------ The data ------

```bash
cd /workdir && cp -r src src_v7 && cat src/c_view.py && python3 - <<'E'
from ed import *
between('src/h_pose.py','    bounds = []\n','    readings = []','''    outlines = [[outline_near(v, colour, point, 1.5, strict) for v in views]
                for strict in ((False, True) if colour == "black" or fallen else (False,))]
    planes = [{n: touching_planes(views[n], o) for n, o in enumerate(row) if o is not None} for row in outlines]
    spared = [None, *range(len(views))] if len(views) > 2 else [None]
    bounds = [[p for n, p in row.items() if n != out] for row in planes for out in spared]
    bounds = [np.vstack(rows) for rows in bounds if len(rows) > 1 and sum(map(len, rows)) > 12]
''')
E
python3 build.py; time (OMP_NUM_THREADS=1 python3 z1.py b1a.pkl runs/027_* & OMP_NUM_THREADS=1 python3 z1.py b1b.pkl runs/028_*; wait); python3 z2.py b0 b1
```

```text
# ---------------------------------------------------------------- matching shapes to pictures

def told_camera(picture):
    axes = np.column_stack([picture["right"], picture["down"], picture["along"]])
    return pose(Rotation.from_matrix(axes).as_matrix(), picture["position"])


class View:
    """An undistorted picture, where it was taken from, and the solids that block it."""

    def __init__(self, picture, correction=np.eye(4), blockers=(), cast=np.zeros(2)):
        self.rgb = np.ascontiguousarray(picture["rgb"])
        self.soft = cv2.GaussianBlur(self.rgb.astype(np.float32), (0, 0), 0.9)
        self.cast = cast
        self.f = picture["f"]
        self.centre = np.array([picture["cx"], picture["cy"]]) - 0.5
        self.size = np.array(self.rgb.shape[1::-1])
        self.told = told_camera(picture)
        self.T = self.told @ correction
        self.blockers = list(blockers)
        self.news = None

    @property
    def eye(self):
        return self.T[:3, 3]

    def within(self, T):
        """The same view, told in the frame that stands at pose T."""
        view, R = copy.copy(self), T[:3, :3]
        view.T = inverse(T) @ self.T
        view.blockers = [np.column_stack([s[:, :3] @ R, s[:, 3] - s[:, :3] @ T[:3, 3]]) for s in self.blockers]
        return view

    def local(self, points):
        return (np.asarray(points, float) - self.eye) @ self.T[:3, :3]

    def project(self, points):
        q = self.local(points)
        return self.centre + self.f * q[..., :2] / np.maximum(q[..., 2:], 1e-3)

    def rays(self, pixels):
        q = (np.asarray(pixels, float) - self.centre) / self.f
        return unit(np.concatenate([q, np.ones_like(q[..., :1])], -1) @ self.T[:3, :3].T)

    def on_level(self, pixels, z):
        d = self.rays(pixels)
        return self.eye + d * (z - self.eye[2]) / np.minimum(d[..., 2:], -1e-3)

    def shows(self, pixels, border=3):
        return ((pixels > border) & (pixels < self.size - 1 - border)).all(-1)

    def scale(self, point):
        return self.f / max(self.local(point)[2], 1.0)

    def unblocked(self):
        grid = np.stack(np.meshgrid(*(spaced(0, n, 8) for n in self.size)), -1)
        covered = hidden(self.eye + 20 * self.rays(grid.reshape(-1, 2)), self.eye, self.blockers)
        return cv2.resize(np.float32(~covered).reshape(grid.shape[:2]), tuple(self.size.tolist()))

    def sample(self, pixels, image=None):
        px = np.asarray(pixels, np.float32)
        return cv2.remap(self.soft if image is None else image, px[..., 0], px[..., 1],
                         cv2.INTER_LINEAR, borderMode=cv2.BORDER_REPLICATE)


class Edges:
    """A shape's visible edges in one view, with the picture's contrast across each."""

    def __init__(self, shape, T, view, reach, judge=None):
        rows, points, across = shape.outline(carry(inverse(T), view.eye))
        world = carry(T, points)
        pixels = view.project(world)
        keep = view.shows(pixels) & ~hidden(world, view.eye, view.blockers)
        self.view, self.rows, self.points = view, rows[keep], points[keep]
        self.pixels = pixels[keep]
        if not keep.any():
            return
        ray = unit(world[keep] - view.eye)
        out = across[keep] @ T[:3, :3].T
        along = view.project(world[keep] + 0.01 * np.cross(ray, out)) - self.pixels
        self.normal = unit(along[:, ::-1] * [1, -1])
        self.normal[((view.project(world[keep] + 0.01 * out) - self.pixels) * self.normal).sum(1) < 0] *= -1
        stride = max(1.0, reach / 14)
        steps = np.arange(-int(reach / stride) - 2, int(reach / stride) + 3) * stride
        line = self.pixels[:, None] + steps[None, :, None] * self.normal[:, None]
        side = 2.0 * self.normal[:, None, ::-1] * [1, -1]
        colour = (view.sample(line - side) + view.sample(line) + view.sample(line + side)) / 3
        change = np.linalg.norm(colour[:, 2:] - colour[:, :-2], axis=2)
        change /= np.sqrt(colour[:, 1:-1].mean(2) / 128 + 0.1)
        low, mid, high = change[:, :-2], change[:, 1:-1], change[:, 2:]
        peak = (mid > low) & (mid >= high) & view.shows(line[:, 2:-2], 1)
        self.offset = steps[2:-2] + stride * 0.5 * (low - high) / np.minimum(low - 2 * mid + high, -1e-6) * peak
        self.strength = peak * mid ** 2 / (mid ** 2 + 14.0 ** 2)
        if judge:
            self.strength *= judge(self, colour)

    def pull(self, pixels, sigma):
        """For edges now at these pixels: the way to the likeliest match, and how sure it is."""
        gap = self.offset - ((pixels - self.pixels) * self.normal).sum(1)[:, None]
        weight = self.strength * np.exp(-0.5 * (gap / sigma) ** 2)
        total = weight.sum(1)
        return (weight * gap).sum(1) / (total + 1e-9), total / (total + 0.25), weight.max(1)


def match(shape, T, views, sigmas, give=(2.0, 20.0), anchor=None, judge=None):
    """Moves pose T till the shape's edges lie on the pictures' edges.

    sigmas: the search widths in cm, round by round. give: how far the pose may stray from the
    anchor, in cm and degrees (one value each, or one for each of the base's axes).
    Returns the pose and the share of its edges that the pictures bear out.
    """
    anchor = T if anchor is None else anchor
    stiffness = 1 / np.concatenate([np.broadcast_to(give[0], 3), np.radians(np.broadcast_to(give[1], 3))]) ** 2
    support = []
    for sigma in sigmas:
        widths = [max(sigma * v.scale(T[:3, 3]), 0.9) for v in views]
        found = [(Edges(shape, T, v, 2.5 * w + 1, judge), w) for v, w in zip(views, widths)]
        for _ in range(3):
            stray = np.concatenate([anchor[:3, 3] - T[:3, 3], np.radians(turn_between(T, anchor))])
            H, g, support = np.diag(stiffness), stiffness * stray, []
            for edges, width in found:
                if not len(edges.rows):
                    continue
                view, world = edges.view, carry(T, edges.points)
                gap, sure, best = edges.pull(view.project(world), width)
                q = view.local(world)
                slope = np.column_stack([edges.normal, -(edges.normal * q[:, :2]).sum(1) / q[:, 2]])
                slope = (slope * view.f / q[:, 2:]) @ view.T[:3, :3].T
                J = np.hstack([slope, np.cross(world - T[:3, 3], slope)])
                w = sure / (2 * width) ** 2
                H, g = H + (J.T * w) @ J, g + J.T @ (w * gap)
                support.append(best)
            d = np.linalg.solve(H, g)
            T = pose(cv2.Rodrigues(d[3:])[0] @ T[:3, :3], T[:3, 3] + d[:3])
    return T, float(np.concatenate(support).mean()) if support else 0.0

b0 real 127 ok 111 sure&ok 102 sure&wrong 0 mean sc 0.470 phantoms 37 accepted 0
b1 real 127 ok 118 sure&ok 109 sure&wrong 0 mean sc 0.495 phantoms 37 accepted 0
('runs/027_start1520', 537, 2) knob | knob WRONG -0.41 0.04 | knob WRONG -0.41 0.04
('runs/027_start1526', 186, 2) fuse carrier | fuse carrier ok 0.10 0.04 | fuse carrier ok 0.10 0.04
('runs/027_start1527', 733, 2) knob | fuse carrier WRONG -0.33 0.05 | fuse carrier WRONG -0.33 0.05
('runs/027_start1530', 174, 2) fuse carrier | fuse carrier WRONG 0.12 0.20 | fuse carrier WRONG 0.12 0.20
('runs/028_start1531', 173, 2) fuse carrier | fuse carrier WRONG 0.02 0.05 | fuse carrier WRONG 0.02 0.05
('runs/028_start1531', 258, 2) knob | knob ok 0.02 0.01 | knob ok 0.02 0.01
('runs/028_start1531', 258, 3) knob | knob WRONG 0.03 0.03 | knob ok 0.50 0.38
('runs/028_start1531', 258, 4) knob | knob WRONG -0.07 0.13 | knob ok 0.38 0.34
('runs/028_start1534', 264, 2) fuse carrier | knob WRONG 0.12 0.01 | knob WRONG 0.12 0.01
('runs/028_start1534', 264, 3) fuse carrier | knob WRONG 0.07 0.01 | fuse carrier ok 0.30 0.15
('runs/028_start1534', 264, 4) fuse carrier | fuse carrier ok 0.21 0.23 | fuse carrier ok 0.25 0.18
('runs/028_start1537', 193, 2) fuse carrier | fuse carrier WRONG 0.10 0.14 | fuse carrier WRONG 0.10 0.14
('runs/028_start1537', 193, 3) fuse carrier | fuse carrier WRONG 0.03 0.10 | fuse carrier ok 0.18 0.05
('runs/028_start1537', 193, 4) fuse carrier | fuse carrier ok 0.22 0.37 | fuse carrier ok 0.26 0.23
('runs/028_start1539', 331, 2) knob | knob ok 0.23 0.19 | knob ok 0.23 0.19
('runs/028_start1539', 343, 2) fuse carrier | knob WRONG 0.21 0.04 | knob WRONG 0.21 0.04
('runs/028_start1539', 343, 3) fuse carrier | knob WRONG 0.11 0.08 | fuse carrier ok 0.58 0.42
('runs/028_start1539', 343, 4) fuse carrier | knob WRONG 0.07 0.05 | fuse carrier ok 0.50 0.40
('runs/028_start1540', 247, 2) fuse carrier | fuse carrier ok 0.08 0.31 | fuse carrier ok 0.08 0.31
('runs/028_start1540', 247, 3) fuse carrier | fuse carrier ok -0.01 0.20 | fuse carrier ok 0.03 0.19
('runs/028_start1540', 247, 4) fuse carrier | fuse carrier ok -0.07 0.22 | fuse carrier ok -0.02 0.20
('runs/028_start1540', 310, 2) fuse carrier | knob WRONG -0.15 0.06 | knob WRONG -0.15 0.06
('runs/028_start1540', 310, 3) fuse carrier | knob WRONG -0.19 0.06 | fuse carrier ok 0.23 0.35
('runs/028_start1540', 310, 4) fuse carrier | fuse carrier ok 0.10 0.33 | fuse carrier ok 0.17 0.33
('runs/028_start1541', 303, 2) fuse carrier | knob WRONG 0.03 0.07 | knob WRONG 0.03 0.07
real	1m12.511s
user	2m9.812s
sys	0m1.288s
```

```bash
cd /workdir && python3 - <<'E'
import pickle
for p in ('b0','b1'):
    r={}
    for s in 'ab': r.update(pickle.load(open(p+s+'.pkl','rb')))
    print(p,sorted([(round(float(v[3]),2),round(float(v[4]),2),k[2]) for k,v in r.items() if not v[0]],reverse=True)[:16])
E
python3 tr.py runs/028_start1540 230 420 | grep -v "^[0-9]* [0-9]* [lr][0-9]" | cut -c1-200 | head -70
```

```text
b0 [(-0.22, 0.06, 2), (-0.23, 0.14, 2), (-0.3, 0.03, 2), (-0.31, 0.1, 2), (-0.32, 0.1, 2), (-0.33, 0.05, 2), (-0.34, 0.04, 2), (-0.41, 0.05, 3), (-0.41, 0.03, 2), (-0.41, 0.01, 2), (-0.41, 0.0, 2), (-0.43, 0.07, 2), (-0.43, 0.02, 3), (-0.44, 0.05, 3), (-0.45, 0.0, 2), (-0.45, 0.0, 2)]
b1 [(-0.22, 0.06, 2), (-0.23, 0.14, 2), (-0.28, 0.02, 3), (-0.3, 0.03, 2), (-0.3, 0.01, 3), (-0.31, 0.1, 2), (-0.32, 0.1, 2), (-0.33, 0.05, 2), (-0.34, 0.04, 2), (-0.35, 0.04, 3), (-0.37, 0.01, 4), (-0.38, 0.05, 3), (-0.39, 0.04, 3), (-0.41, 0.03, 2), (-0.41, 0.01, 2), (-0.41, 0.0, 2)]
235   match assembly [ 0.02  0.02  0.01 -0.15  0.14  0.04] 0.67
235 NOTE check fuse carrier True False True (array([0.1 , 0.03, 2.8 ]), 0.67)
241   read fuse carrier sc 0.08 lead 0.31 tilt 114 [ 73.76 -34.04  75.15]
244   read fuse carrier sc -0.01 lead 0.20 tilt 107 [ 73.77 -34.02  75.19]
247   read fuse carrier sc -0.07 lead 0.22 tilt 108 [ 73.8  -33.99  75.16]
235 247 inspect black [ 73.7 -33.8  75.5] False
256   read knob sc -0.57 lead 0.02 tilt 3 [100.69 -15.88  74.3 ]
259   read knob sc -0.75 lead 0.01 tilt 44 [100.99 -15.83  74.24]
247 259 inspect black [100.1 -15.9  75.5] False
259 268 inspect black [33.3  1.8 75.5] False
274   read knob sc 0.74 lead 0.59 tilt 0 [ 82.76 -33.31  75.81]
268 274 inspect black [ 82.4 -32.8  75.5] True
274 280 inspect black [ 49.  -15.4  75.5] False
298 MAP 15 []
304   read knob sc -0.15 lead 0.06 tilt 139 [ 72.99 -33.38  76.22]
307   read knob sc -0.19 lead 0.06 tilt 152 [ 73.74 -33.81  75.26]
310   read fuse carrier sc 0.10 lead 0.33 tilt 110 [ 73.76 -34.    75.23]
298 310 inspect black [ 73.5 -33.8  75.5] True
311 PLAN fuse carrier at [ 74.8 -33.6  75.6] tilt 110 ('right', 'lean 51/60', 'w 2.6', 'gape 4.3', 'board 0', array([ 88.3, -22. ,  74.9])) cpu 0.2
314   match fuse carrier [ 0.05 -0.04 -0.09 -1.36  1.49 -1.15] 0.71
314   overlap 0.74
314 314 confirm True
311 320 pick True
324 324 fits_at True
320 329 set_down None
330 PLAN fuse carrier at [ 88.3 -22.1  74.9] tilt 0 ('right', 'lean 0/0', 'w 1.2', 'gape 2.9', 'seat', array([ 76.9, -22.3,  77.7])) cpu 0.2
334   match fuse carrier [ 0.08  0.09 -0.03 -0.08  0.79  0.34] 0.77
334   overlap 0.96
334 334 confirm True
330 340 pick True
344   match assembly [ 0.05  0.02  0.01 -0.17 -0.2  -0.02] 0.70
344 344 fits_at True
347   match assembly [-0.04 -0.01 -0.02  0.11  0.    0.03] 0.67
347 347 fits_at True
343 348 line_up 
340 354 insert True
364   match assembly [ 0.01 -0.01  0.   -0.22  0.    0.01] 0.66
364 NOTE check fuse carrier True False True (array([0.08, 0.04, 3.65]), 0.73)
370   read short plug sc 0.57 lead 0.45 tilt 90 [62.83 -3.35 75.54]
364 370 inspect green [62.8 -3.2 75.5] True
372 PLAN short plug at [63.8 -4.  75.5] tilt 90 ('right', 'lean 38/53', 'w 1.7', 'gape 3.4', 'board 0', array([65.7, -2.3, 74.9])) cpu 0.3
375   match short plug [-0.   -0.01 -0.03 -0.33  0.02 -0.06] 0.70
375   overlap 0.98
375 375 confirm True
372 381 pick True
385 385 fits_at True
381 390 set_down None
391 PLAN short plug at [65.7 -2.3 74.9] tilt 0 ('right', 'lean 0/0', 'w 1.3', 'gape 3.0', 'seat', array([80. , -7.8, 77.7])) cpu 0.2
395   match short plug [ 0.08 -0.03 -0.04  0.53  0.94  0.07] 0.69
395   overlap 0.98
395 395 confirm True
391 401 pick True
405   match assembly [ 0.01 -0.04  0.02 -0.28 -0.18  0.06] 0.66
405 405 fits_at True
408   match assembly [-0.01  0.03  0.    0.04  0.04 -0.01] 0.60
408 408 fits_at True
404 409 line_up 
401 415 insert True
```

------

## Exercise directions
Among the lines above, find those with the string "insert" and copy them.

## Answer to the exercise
340 354 insert True
401 415 insert True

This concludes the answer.